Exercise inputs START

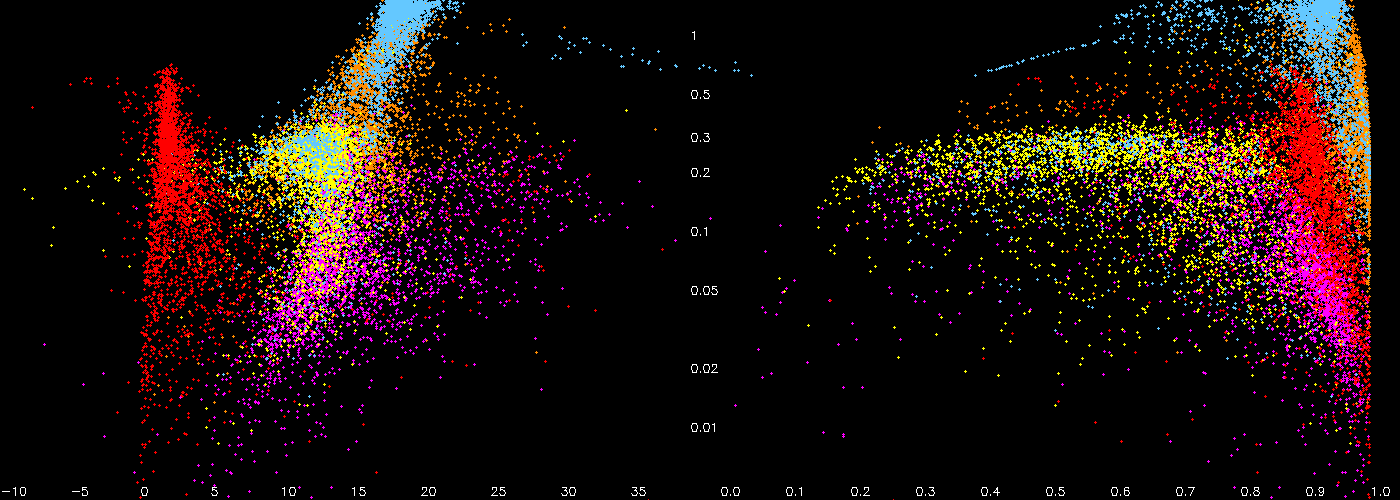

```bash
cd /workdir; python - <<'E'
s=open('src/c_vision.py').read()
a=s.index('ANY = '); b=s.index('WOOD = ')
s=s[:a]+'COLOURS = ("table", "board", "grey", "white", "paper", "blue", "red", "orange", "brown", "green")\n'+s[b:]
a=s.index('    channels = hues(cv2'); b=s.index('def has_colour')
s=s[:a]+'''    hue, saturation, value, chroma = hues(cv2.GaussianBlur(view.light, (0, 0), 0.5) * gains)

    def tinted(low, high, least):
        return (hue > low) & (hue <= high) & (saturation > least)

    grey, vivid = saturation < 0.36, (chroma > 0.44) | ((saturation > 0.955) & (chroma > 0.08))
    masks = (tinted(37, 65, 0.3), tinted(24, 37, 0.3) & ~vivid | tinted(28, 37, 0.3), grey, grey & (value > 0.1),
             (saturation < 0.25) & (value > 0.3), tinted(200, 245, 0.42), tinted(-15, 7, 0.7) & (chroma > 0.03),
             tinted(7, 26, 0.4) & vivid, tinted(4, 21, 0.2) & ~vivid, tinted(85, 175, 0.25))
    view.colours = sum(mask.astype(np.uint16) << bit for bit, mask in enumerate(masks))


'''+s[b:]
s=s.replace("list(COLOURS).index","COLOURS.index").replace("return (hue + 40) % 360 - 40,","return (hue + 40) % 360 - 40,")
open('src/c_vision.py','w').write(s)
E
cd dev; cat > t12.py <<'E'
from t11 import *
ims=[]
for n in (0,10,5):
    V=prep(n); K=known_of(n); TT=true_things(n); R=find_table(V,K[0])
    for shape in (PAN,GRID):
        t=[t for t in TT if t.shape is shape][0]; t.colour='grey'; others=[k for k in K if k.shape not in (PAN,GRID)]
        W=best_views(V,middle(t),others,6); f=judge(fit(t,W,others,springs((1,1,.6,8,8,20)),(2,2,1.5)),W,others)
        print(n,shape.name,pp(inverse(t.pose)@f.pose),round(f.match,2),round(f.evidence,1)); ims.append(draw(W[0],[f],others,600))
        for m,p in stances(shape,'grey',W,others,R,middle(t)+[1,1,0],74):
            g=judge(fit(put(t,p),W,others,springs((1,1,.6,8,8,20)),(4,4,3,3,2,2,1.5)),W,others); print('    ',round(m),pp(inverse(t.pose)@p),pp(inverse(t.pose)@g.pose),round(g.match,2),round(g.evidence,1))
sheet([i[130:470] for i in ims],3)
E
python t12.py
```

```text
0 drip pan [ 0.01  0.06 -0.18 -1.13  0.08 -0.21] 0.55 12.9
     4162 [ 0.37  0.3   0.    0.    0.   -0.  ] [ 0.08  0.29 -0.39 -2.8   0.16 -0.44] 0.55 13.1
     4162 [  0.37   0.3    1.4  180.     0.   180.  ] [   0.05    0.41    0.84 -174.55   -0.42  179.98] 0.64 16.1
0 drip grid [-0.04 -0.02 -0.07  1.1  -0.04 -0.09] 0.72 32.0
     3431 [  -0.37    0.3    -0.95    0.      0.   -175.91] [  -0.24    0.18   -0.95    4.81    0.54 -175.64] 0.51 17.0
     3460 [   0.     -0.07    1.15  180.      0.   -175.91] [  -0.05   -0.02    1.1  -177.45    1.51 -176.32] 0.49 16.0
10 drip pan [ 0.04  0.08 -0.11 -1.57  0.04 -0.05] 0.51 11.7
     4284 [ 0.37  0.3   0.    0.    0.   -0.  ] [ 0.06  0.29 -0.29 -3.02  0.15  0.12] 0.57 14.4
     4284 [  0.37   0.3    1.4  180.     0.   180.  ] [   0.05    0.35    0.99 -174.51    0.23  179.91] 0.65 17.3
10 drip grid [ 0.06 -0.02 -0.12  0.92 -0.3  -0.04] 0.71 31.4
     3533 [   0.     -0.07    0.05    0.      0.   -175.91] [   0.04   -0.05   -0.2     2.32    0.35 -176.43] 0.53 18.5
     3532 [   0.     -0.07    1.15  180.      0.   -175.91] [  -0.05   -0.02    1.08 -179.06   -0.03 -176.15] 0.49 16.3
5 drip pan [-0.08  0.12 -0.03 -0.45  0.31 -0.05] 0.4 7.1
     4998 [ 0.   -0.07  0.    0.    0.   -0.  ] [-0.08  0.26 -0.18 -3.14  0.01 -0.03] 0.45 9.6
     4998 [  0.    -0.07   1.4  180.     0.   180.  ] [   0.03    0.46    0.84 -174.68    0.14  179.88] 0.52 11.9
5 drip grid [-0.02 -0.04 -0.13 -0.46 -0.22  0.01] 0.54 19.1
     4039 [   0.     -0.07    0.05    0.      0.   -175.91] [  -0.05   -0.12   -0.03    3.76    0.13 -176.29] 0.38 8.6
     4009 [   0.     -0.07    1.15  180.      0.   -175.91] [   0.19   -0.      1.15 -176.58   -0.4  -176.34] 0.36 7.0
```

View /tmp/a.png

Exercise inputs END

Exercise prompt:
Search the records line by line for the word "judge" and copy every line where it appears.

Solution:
        W=best_views(V,middle(t),others,6); f=judge(fit(t,W,others,springs((1,1,.6,8,8,20)),(2,2,1.5)),W,others)
            g=judge(fit(put(t,p),W,others,springs((1,1,.6,8,8,20)),(4,4,3,3,2,2,1.5)),W,others); print('    ',round(m),pp(inverse(t.pose)@p),pp(inverse(t.pose)@g.pose),round(g.match,2),round(g.evidence,1))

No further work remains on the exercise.